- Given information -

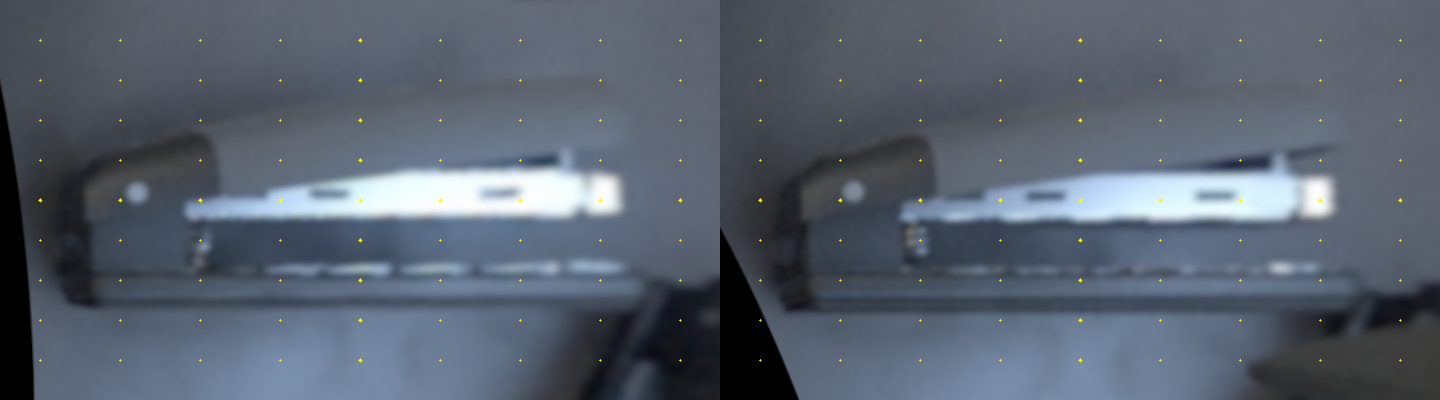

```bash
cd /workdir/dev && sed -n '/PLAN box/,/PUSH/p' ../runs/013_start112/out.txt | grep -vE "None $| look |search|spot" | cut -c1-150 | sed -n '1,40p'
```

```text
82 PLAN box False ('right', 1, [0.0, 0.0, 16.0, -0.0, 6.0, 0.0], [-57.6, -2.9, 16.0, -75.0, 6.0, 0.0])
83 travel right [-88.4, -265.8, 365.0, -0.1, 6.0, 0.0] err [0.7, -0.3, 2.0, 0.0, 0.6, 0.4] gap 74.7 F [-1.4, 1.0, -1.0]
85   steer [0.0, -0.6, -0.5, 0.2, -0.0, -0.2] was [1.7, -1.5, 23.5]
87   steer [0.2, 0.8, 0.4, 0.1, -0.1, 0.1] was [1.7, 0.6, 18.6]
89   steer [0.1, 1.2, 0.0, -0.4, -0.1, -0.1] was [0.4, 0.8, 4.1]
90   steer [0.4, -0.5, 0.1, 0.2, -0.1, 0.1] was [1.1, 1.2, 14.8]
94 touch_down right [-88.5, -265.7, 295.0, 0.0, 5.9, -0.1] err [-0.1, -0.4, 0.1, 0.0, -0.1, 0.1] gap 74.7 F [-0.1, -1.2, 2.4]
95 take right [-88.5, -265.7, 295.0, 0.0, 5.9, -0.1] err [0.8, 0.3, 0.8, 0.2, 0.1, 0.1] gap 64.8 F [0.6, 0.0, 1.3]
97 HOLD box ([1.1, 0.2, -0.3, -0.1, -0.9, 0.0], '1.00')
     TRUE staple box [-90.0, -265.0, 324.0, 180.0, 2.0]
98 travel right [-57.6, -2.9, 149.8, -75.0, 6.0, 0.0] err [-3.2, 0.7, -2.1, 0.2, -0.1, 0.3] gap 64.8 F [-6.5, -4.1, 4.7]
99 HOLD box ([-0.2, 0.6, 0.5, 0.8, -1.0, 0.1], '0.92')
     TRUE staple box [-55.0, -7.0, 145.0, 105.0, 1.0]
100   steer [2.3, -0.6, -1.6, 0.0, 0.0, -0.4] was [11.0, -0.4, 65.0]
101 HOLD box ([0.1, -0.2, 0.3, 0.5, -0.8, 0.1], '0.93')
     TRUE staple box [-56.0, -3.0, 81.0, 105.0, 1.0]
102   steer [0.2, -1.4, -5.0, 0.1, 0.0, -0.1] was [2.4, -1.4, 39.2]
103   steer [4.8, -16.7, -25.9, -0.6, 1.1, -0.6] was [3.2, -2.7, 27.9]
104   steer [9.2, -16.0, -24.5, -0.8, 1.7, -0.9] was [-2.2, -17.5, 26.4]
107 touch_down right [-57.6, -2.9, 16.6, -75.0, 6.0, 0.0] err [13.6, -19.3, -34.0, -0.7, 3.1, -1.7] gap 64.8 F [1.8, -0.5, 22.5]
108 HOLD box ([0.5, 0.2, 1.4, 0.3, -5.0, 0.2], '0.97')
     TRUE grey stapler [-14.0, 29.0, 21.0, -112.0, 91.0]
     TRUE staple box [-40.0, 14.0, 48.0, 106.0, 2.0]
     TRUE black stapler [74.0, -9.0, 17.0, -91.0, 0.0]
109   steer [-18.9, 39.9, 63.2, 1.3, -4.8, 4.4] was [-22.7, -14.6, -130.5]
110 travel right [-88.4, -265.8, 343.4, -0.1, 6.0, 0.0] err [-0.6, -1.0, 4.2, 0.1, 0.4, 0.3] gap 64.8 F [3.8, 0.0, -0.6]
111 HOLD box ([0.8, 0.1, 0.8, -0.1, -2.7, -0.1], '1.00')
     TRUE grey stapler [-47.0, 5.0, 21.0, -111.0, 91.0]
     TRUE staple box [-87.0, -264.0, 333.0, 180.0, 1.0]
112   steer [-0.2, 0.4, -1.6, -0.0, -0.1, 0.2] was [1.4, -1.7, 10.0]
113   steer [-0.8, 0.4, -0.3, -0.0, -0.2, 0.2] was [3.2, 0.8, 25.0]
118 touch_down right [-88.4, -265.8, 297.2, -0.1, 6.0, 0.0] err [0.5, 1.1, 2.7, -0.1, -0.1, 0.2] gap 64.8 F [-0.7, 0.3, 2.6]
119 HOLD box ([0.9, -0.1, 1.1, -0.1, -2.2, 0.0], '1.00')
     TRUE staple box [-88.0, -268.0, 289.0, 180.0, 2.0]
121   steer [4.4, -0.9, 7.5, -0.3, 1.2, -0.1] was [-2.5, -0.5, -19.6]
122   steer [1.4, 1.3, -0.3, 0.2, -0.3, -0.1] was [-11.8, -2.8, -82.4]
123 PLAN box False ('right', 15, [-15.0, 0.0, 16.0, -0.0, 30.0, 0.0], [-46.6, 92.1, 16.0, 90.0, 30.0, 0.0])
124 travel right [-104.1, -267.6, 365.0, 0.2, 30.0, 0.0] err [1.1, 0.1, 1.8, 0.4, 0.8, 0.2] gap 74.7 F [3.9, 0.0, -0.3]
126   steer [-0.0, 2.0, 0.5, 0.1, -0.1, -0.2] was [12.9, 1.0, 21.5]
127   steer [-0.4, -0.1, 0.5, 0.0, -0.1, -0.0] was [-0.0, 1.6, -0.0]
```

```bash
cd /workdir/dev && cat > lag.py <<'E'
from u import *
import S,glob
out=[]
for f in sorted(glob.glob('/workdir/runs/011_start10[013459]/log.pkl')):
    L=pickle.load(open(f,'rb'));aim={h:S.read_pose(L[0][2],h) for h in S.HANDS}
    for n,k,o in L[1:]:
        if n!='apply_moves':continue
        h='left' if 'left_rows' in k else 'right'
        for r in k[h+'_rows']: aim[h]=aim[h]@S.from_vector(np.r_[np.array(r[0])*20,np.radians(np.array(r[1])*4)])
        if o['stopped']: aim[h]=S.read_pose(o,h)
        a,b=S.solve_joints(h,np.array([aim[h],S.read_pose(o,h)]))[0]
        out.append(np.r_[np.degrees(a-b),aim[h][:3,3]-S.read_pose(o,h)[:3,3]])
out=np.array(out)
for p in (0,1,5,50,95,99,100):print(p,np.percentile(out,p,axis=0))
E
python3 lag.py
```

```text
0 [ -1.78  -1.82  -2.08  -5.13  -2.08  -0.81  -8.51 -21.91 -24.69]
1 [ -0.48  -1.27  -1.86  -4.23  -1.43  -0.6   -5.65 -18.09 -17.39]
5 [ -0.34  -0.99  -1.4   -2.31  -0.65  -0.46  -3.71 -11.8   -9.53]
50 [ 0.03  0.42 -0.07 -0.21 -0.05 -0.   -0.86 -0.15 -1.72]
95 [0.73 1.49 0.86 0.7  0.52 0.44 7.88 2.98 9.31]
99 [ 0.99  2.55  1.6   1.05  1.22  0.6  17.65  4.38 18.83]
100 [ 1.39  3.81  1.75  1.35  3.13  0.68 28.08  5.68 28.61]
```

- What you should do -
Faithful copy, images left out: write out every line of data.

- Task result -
```bash
cd /workdir/dev && sed -n '/PLAN box/,/PUSH/p' ../runs/013_start112/out.txt | grep -vE "None $| look |search|spot" | cut -c1-150 | sed -n '1,40p'
```

```text
82 PLAN box False ('right', 1, [0.0, 0.0, 16.0, -0.0, 6.0, 0.0], [-57.6, -2.9, 16.0, -75.0, 6.0, 0.0])
83 travel right [-88.4, -265.8, 365.0, -0.1, 6.0, 0.0] err [0.7, -0.3, 2.0, 0.0, 0.6, 0.4] gap 74.7 F [-1.4, 1.0, -1.0]
85   steer [0.0, -0.6, -0.5, 0.2, -0.0, -0.2] was [1.7, -1.5, 23.5]
87   steer [0.2, 0.8, 0.4, 0.1, -0.1, 0.1] was [1.7, 0.6, 18.6]
89   steer [0.1, 1.2, 0.0, -0.4, -0.1, -0.1] was [0.4, 0.8, 4.1]
90   steer [0.4, -0.5, 0.1, 0.2, -0.1, 0.1] was [1.1, 1.2, 14.8]
94 touch_down right [-88.5, -265.7, 295.0, 0.0, 5.9, -0.1] err [-0.1, -0.4, 0.1, 0.0, -0.1, 0.1] gap 74.7 F [-0.1, -1.2, 2.4]
95 take right [-88.5, -265.7, 295.0, 0.0, 5.9, -0.1] err [0.8, 0.3, 0.8, 0.2, 0.1, 0.1] gap 64.8 F [0.6, 0.0, 1.3]
97 HOLD box ([1.1, 0.2, -0.3, -0.1, -0.9, 0.0], '1.00')
     TRUE staple box [-90.0, -265.0, 324.0, 180.0, 2.0]
98 travel right [-57.6, -2.9, 149.8, -75.0, 6.0, 0.0] err [-3.2, 0.7, -2.1, 0.2, -0.1, 0.3] gap 64.8 F [-6.5, -4.1, 4.7]
99 HOLD box ([-0.2, 0.6, 0.5, 0.8, -1.0, 0.1], '0.92')
     TRUE staple box [-55.0, -7.0, 145.0, 105.0, 1.0]
100   steer [2.3, -0.6, -1.6, 0.0, 0.0, -0.4] was [11.0, -0.4, 65.0]
101 HOLD box ([0.1, -0.2, 0.3, 0.5, -0.8, 0.1], '0.93')
     TRUE staple box [-56.0, -3.0, 81.0, 105.0, 1.0]
102   steer [0.2, -1.4, -5.0, 0.1, 0.0, -0.1] was [2.4, -1.4, 39.2]
103   steer [4.8, -16.7, -25.9, -0.6, 1.1, -0.6] was [3.2, -2.7, 27.9]
104   steer [9.2, -16.0, -24.5, -0.8, 1.7, -0.9] was [-2.2, -17.5, 26.4]
107 touch_down right [-57.6, -2.9, 16.6, -75.0, 6.0, 0.0] err [13.6, -19.3, -34.0, -0.7, 3.1, -1.7] gap 64.8 F [1.8, -0.5, 22.5]
108 HOLD box ([0.5, 0.2, 1.4, 0.3, -5.0, 0.2], '0.97')
     TRUE grey stapler [-14.0, 29.0, 21.0, -112.0, 91.0]
     TRUE staple box [-40.0, 14.0, 48.0, 106.0, 2.0]
     TRUE black stapler [74.0, -9.0, 17.0, -91.0, 0.0]
109   steer [-18.9, 39.9, 63.2, 1.3, -4.8, 4.4] was [-22.7, -14.6, -130.5]
110 travel right [-88.4, -265.8, 343.4, -0.1, 6.0, 0.0] err [-0.6, -1.0, 4.2, 0.1, 0.4, 0.3] gap 64.8 F [3.8, 0.0, -0.6]
111 HOLD box ([0.8, 0.1, 0.8, -0.1, -2.7, -0.1], '1.00')
     TRUE grey stapler [-47.0, 5.0, 21.0, -111.0, 91.0]
     TRUE staple box [-87.0, -264.0, 333.0, 180.0, 1.0]
112   steer [-0.2, 0.4, -1.6, -0.0, -0.1, 0.2] was [1.4, -1.7, 10.0]
113   steer [-0.8, 0.4, -0.3, -0.0, -0.2, 0.2] was [3.2, 0.8, 25.0]
118 touch_down right [-88.4, -265.8, 297.2, -0.1, 6.0, 0.0] err [0.5, 1.1, 2.7, -0.1, -0.1, 0.2] gap 64.8 F [-0.7, 0.3, 2.6]
119 HOLD box ([0.9, -0.1, 1.1, -0.1, -2.2, 0.0], '1.00')
     TRUE staple box [-88.0, -268.0, 289.0, 180.0, 2.0]
121   steer [4.4, -0.9, 7.5, -0.3, 1.2, -0.1] was [-2.5, -0.5, -19.6]
122   steer [1.4, 1.3, -0.3, 0.2, -0.3, -0.1] was [-11.8, -2.8, -82.4]
123 PLAN box False ('right', 15, [-15.0, 0.0, 16.0, -0.0, 30.0, 0.0], [-46.6, 92.1, 16.0, 90.0, 30.0, 0.0])
124 travel right [-104.1, -267.6, 365.0, 0.2, 30.0, 0.0] err [1.1, 0.1, 1.8, 0.4, 0.8, 0.2] gap 74.7 F [3.9, 0.0, -0.3]
126   steer [-0.0, 2.0, 0.5, 0.1, -0.1, -0.2] was [12.9, 1.0, 21.5]
127   steer [-0.4, -0.1, 0.5, 0.0, -0.1, -0.0] was [-0.0, 1.6, -0.0]
```

```bash
cd /workdir/dev && cat > lag.py <<'E'
from u import *
import S,glob
out=[]
for f in sorted(glob.glob('/workdir/runs/011_start10[013459]/log.pkl')):
    L=pickle.load(open(f,'rb'));aim={h:S.read_pose(L[0][2],h) for h in S.HANDS}
    for n,k,o in L[1:]:
        if n!='apply_moves':continue
        h='left' if 'left_rows' in k else 'right'
        for r in k[h+'_rows']: aim[h]=aim[h]@S.from_vector(np.r_[np.array(r[0])*20,np.radians(np.array(r[1])*4)])
        if o['stopped']: aim[h]=S.read_pose(o,h)
        a,b=S.solve_joints(h,np.array([aim[h],S.read_pose(o,h)]))[0]
        out.append(np.r_[np.degrees(a-b),aim[h][:3,3]-S.read_pose(o,h)[:3,3]])
out=np.array(out)
for p in (0,1,5,50,95,99,100):print(p,np.percentile(out,p,axis=0))
E
python3 lag.py
```

```text
0 [ -1.78  -1.82  -2.08  -5.13  -2.08  -0.81  -8.51 -21.91 -24.69]
1 [ -0.48  -1.27  -1.86  -4.23  -1.43  -0.6   -5.65 -18.09 -17.39]
5 [ -0.34  -0.99  -1.4   -2.31  -0.65  -0.46  -3.71 -11.8   -9.53]
50 [ 0.03  0.42 -0.07 -0.21 -0.05 -0.   -0.86 -0.15 -1.72]
95 [0.73 1.49 0.86 0.7  0.52 0.44 7.88 2.98 9.31]
99 [ 0.99  2.55  1.6   1.05  1.22  0.6  17.65  4.38 18.83]
100 [ 1.39  3.81  1.75  1.35  3.13  0.68 28.08  5.68 28.61]
```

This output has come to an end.